Accomplishments that I'm proud of

Getting the end-to-end flow working in a real environment — a genuine pipeline failure triggering a webhook, the agent analyzing it, and a real MR appearing in GitLab with the correct fix — felt genuinely magical the first time it worked. I'm also proud of the 13-pattern instant fix system, which means the most common CI failures never even reach the LLM and are resolved in under a second. The security scanner that checks every fix for CVEs and exposed secrets felt like a natural extension that makes the tool genuinely safer to use, not just faster.


What I learned

Webhooks are not fire-once events. GitLab sends multiple webhook calls for a single pipeline as it transitions through states, and any agent that acts on webhooks needs deduplication built in from day one — not added after 771 accidental merge requests. I also learned that LLM output formatting needs to be treated like an untrusted input — you have to write defensive parsers that handle every possible response format, not just the happy path.
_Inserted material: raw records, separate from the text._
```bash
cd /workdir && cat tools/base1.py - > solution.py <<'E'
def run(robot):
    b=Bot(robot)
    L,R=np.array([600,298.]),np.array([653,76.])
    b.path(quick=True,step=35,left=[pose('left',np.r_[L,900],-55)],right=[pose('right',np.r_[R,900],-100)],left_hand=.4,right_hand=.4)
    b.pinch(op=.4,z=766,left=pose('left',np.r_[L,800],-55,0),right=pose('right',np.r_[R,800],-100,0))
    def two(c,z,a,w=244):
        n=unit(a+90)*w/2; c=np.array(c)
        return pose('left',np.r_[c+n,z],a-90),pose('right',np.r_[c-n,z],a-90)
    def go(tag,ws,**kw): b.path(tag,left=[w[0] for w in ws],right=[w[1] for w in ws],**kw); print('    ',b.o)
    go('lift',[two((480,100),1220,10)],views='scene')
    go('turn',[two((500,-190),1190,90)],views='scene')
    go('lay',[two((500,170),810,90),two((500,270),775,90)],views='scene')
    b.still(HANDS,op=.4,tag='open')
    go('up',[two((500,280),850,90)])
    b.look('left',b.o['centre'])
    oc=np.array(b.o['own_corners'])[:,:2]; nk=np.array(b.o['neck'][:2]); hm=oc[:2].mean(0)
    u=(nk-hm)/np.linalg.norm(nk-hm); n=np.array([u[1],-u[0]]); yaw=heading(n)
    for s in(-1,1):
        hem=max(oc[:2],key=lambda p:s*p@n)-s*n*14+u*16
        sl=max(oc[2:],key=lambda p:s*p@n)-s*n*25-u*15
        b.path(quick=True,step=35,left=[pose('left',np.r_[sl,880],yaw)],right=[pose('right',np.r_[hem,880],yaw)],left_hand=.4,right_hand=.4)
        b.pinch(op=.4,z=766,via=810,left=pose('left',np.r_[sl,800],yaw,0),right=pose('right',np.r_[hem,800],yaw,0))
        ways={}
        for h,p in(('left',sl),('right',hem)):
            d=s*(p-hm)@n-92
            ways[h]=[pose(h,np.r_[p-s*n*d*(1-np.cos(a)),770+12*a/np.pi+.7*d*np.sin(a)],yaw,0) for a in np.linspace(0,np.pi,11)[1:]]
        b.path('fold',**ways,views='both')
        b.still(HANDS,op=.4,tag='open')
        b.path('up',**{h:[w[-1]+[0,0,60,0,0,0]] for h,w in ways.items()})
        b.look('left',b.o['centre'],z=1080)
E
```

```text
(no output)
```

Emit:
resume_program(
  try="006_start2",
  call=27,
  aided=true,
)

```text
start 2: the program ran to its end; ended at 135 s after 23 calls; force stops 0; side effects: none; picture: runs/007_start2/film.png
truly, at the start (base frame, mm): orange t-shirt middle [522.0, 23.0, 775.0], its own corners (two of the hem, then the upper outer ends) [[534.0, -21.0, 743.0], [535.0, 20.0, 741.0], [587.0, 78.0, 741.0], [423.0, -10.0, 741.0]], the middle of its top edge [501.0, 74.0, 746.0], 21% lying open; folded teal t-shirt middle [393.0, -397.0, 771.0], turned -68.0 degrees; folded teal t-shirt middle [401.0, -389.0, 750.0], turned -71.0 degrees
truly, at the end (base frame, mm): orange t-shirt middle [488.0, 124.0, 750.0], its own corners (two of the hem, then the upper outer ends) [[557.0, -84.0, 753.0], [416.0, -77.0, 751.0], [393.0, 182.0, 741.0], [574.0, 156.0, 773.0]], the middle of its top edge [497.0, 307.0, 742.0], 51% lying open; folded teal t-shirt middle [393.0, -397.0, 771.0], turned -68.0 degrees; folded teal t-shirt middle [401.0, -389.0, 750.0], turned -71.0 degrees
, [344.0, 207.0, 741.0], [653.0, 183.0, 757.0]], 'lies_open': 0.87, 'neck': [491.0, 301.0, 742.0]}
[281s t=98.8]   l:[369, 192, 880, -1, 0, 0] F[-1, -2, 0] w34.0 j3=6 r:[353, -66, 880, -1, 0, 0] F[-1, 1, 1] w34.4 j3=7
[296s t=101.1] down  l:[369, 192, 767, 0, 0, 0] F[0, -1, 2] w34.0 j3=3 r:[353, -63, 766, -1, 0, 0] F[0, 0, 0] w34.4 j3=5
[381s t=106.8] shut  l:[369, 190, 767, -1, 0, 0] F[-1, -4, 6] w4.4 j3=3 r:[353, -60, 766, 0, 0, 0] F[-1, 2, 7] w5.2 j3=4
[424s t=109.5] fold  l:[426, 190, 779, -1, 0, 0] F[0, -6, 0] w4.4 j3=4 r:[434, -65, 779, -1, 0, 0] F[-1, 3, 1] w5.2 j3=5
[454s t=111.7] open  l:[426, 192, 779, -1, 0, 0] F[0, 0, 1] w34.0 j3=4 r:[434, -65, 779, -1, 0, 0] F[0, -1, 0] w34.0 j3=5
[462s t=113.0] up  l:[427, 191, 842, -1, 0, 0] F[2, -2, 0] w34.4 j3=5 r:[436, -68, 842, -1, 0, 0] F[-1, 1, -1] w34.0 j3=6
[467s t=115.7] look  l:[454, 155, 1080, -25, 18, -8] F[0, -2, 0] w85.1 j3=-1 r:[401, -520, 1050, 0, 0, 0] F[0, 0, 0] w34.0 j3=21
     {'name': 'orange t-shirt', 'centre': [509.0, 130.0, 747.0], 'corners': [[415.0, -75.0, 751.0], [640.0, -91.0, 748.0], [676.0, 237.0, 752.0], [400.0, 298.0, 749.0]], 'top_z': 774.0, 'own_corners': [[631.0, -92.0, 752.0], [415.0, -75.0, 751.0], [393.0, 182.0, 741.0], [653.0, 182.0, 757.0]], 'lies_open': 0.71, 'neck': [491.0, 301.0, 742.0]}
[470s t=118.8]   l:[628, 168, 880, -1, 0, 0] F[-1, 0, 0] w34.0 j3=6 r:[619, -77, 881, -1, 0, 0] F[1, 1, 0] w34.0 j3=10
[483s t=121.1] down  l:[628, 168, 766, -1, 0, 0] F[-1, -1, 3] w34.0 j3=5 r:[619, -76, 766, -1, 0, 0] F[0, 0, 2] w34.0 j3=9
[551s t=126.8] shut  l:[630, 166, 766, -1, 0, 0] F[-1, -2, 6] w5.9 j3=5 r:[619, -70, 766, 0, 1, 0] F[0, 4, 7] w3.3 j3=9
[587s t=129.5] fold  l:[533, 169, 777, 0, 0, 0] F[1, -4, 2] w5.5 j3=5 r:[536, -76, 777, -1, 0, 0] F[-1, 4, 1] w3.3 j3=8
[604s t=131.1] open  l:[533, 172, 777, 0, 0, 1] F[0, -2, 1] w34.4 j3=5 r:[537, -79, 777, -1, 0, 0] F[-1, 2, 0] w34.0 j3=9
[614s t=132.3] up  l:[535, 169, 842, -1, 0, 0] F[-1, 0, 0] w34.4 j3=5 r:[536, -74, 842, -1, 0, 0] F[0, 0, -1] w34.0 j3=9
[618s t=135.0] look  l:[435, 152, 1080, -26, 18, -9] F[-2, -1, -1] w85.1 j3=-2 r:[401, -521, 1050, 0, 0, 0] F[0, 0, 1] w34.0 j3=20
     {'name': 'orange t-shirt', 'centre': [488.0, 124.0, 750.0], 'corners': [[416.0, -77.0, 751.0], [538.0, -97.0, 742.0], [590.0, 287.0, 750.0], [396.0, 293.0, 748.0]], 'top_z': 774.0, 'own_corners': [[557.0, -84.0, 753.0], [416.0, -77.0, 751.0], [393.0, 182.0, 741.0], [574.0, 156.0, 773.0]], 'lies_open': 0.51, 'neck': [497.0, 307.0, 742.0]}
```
And deploying to Render taught me that "it works on my machine" still very much applies to Python version dependencies.


What's next for Fix My CI

The immediate next step is auto-retry — after the fix MR is merged, the agent triggers the pipeline again and reports whether it went green, completing the self-healing loop. After that, I want to add a Slack and Discord integration so teams get notified the moment a fix MR is opened, without needing to watch a dashboard. Longer term, the most interesting direction is multi-repo intelligence — if the same error pattern appears across different projects, the agent learns from the first fix and applies it instantly to every subsequent occurrence, turning a 60-second fix into a 0-second fix. I also want to expand beyond GitLab and GitHub to support Bitbucket and Jenkins, making Fix My CI the universal CI repair layer for any pipeline on any platform.